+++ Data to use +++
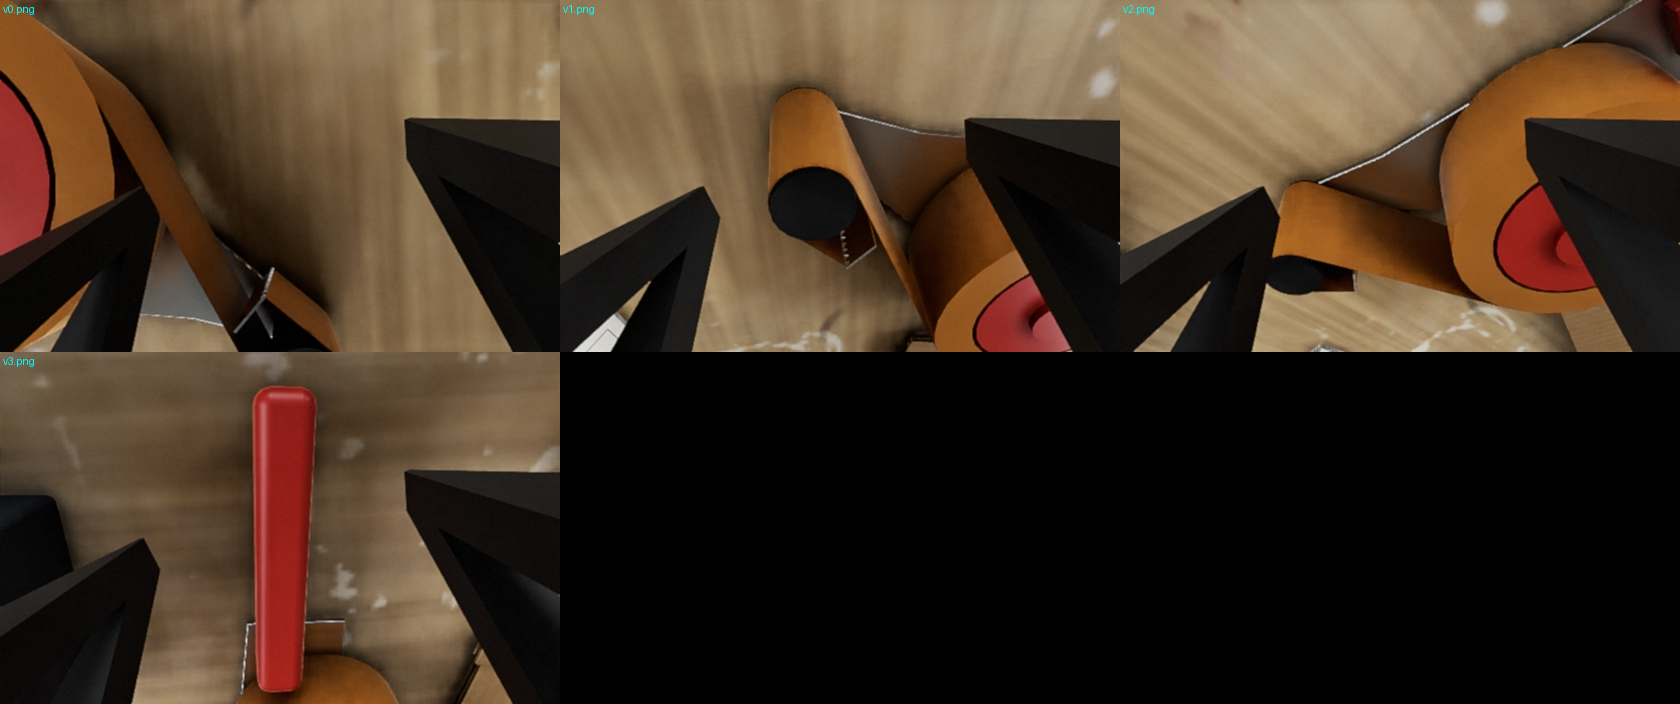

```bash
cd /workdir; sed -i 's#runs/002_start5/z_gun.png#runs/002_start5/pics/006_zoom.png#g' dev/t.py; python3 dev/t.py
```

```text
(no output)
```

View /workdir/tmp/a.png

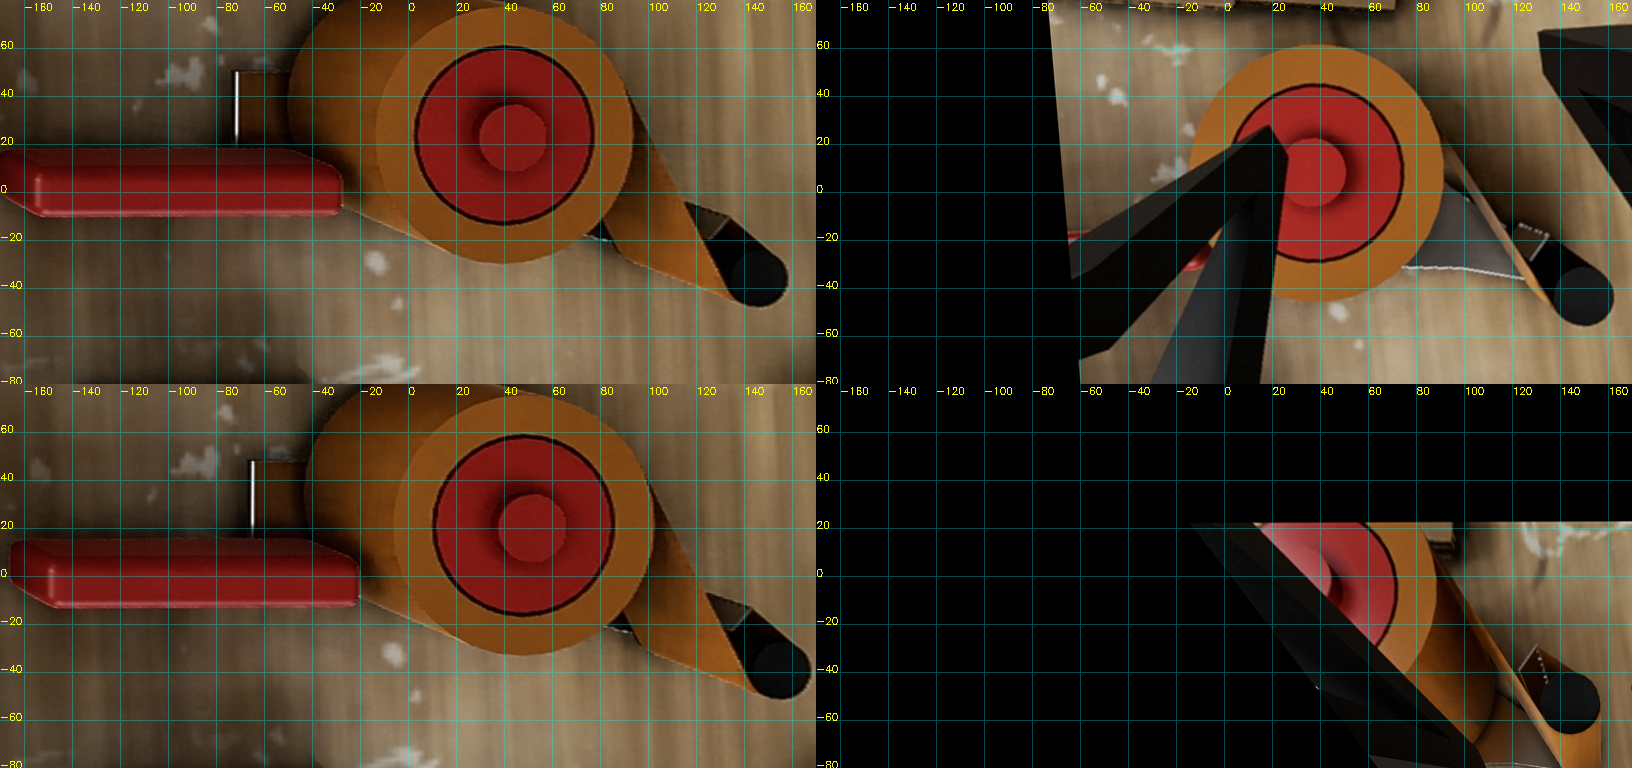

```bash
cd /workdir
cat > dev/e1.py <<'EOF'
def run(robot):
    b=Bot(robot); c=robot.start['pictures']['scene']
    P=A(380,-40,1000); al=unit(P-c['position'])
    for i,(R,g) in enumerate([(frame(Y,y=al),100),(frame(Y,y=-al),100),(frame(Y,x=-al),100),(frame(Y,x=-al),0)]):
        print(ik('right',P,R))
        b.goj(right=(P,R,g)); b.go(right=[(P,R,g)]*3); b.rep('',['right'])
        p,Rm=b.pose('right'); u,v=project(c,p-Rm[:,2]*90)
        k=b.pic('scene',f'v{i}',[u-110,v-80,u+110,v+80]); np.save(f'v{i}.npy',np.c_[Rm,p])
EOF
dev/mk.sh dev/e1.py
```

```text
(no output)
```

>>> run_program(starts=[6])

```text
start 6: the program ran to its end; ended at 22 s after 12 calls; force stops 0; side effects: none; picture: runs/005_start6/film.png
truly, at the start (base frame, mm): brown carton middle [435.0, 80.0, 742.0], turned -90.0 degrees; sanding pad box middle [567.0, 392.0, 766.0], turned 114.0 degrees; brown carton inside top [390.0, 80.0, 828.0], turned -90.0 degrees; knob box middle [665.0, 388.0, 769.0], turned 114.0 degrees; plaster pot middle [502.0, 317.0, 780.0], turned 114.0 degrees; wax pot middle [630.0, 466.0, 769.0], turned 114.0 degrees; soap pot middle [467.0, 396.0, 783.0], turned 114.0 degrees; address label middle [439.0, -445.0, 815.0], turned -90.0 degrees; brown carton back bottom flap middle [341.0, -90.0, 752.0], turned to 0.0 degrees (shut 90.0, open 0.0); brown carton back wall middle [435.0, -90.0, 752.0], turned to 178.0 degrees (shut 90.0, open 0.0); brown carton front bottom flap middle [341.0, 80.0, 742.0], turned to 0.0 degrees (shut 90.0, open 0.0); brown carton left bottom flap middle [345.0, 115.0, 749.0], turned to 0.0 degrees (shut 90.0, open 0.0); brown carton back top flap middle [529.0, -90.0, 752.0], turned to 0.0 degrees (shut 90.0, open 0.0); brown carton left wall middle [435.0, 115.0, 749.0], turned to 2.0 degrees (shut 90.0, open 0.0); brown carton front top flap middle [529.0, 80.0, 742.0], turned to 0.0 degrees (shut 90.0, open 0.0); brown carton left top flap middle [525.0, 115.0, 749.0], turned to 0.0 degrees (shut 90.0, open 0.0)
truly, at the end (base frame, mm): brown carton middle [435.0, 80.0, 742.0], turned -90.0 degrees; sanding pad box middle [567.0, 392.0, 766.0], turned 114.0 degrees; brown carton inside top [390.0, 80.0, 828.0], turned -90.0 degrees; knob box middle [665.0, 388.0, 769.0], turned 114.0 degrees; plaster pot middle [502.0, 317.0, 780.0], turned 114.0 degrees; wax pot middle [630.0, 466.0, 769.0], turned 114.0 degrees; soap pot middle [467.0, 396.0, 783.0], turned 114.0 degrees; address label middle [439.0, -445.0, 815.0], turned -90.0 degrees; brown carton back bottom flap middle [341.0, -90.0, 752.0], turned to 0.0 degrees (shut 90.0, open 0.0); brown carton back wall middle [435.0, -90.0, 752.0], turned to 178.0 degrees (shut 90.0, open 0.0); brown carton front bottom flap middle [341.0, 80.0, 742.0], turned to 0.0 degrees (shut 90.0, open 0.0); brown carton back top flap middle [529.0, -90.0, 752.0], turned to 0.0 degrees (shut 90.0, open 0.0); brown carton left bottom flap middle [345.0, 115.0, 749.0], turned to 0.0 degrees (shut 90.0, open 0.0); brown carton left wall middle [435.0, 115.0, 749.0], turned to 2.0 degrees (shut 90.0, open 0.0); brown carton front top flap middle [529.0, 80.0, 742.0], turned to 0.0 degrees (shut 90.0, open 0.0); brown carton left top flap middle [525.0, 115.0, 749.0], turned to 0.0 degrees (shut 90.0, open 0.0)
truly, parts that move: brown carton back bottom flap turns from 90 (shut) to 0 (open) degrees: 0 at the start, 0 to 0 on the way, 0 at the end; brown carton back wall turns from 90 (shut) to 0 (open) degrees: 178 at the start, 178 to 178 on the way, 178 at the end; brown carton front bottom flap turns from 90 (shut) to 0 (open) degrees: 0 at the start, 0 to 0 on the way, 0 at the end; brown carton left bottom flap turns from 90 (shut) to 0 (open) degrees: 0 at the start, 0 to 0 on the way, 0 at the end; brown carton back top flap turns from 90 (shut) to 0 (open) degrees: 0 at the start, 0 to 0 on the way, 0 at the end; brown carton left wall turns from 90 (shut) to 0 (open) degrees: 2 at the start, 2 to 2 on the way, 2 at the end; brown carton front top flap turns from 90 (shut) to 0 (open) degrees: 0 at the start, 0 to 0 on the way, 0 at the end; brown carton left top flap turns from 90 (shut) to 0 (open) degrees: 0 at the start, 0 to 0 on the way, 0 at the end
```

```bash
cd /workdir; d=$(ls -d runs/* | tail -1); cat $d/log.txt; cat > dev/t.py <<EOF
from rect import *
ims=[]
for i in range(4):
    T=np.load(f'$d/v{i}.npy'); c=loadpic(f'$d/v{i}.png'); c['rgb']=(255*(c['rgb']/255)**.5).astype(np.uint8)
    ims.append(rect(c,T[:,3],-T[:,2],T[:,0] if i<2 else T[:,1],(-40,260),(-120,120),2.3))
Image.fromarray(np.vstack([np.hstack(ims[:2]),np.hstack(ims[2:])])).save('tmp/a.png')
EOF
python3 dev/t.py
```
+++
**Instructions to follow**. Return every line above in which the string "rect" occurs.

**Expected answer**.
from rect import *
    ims.append(rect(c,T[:,3],-T[:,2],T[:,0] if i<2 else T[:,1],(-40,260),(-120,120),2.3))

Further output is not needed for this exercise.